Podcasting

TWiT and the Podcast Device

Tabletblog recently reported about an episode of TWiT which featured Dave Winer which not surprisingly had gone off course over RSS, iTunes and podcasting.

In it, Dave Winer expressed frustration about the lack of a proper podcast device — that while iPods are well known as podcast players, they weren’t the perfect device. For example, such a device would be wireless and download episodes even when away from the desktop.

Tabletblog naturally responded with “Did that TWiT ever hear of Nokia Internet Tablets?”, and other users chimed in to agree.

However, Dave Winer is talking about having a device that is formulated around the experience of podcasting. It’s a platform design challenge that most people aren’t interested in facing because podcasting isn’t that technically complicated on its surface.

He’s not just thinking about the iPods, he’s thinking more about specialty devices like the Kindle, where the platform itself is optimized for how people read, bookmark, annotate and reference books. There are hardware features implemented (like the e-paper screen) to aid users with those tasks, and there are business partnerships (such as Sprint’s EVDO) designed to help connect users to content faster, but the very design of the interface, both input systems (e.g., the Kindle’s scroll wheel) and underlying software, speaks to the device’s primary purpose.

The Kindle also plays audio files and browses the web. These features are downplayed for a reason. Mostly, it is because the Kindle does not welcome you with a general purpose desktop of files and applications, it leads you immediately into consuming existing book content or new book content, and then subsequently lets you explore other supported content types.

So “just installing an application” — like Video Center or the S60 Podcasting app — doesn’t get us to critical mass.

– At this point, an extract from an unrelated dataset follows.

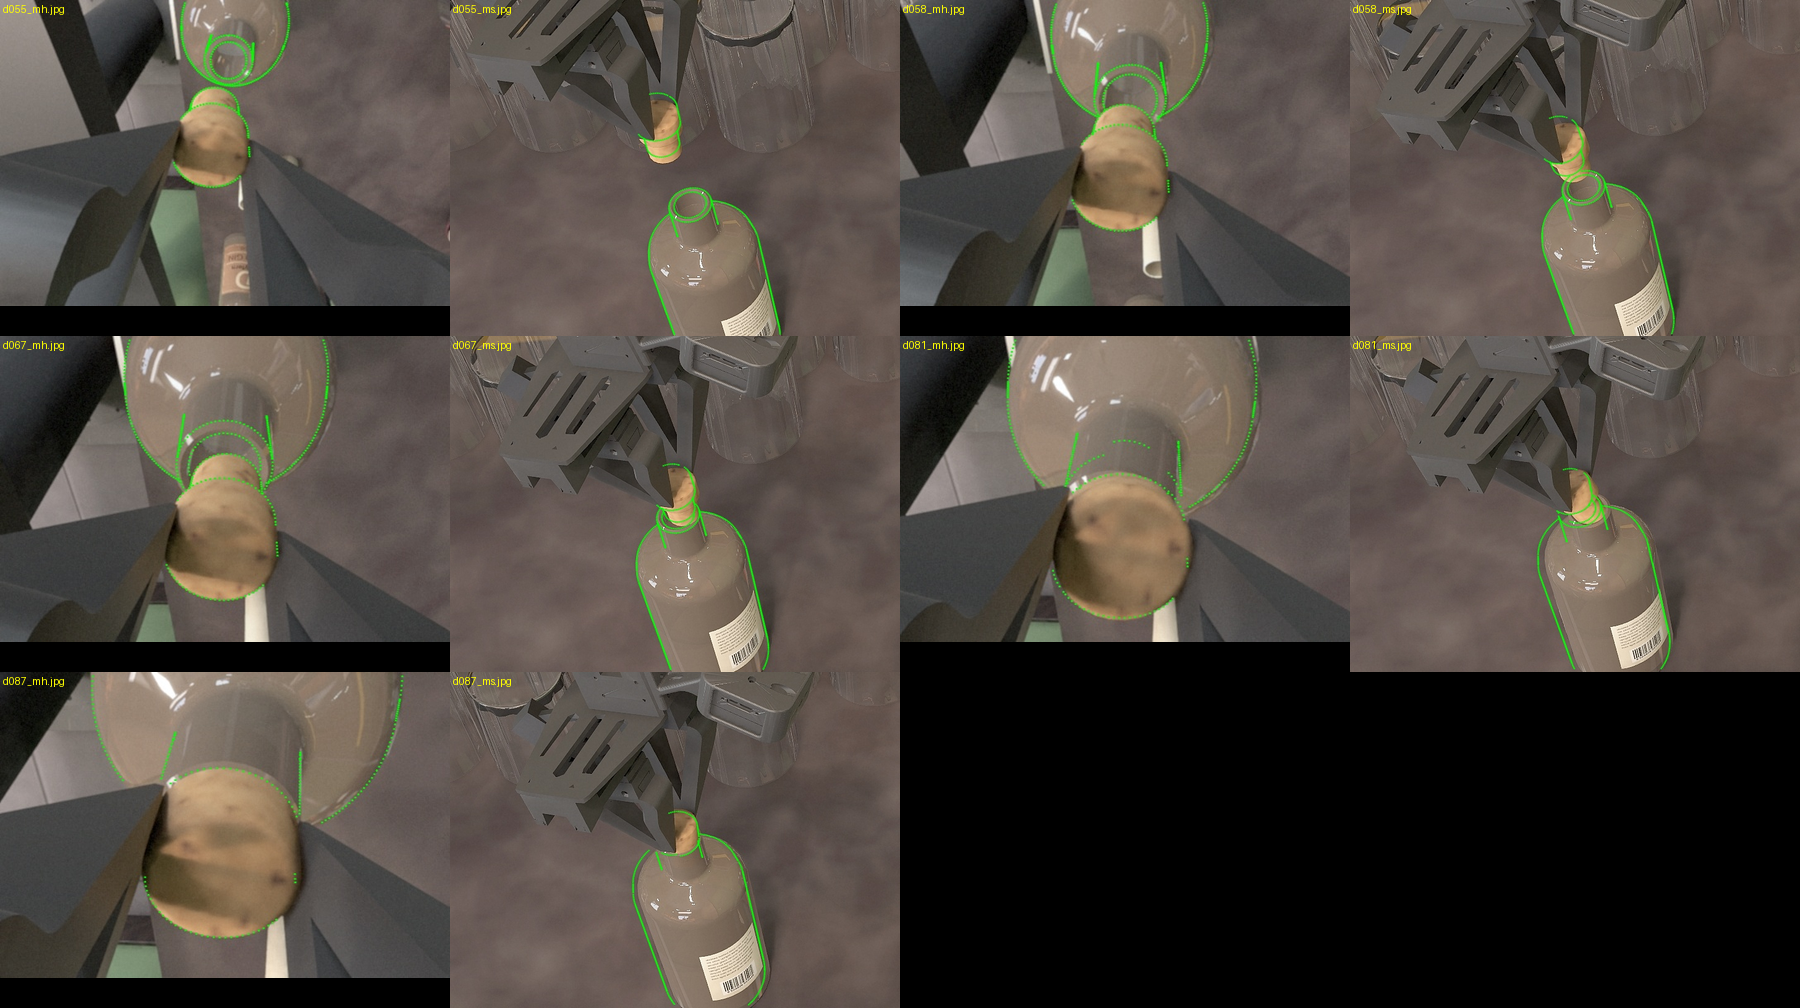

It’s when those apps are installed by default, and promoted in the operating system appropriately, and work with other devices or applications intelligently that we being to make real progress. The real irony is that many users install Video Center to download audio podcasts. “Podcast” isn’t even in the application’s name. Not very intuitive, is it?

When Daniel puts his analysis to the post, he says this:

I think they want a device with an open SDK, expandable storage, flexible Internet connectivity options, a microphone and speakers, Voice over IP support (preferably with recording,) and perhaps even a webcam.

A nice list of hardware, but nothing that isn’t already in many devices today. What’s missing is that coherent use of those features together, that is evident in those devices’ design. Podcasting is a process, it is not a single technology: an RSS file syndicates, an aggregator auto-downloads, etc. When looked at this way, podcasting is usually delegated to sub-features of applications. That built-in RSS reader could support auto-downloading of attachments, for example.

However, the experience of consuming podcasts does not equal “auto-downloading of attachments in an RSS file.” It is much more conversational, TiVo-like and, dare I say, magical.

One could have the same argument about about the perfect mobile gaming platform — knowing the successes of cellphone gaming and the various 3D-accelerated models of phones out there — but the leaders in development and user mind-share continues to be the Nintendo DS and the PSP, products that have made design decisions and trade-offs in order to better support their primary purpose.

What would a perfect podcast device do?:

  • Download & stream podcasts over the air
  • Allow full management of subscriptions on the device
  • Allow advanced discovery (by popularity, by editors, etc.) on the device
  • Provide a desktop client for subscription and file management
  • Synchronize between desktop and device, wirelessly even
  • Recommendations based on activity or other users as an option
  • Support both cellular and wi-fi data connections in the device
  • Have dedicated media player controls
  • Large screen for video playback
  • Support feedback mechanisms (comments, etc.) to the show itself
  • Run third-party apps that extend the subscription and playback experience (such as a Last.fm-style service)
  • Maybe even be a podcast producing device as well

All these elements would need to be the device’s primary experience, not something buried within a phone or handheld computer.

The value in today’s devices is no longer what they are capable of — our culture is at the point where we know almost everything can be done with them, given the right horsepower, or the right hackers — but how immediately the technology lets you do things.

Or to put it hypothetically, in a world where every gadget plays MP3s, why do people still buy dedicated MP3 players?